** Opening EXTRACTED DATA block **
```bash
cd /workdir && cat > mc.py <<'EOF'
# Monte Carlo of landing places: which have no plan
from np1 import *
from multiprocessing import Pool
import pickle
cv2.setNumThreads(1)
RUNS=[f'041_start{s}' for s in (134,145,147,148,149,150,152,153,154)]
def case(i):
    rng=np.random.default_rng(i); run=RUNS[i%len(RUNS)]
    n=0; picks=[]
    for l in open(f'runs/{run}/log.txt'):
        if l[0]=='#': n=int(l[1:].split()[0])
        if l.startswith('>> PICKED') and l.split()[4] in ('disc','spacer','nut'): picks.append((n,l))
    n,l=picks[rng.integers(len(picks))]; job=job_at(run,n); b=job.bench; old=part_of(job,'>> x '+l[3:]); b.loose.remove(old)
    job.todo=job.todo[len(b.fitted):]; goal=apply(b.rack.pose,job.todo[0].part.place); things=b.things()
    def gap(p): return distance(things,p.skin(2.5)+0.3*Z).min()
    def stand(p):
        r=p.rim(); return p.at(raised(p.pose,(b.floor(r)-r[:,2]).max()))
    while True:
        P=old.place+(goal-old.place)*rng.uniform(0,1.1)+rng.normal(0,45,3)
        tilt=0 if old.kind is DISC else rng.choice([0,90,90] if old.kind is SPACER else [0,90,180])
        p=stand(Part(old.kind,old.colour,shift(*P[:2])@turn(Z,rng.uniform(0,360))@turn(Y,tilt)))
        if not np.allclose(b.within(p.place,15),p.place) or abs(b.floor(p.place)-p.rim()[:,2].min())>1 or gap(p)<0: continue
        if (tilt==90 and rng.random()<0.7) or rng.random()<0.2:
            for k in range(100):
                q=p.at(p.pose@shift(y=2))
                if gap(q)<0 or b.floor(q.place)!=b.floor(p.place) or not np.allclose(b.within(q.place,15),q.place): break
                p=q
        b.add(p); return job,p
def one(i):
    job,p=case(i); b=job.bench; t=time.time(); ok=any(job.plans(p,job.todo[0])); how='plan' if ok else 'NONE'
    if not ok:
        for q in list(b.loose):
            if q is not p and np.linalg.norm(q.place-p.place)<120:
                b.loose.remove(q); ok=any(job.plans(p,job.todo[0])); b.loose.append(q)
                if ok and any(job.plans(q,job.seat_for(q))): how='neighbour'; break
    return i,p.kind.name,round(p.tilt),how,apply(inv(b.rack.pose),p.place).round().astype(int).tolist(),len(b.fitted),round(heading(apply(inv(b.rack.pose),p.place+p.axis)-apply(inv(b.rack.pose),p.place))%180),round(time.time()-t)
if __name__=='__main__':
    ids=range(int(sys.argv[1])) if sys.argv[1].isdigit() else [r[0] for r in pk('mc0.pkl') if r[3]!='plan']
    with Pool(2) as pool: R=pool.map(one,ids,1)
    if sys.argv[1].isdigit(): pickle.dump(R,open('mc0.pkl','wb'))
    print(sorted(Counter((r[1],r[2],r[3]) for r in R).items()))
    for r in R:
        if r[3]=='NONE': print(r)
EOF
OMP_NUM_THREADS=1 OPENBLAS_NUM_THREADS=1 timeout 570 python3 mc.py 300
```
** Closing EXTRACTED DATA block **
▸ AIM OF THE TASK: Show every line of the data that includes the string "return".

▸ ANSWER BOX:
    def gap(p): return distance(things,p.skin(2.5)+0.3*Z).min()
        r=p.rim(); return p.at(raised(p.pose,(b.floor(r)-r[:,2]).max()))
        b.add(p); return job,p
    return i,p.kind.name,round(p.tilt),how,apply(inv(b.rack.pose),p.place).round().astype(int).tolist(),len(b.fitted),round(heading(apply(inv(b.rack.pose),p.place+p.axis)-apply(inv(b.rack.pose),p.place))%180),round(time.time()-t)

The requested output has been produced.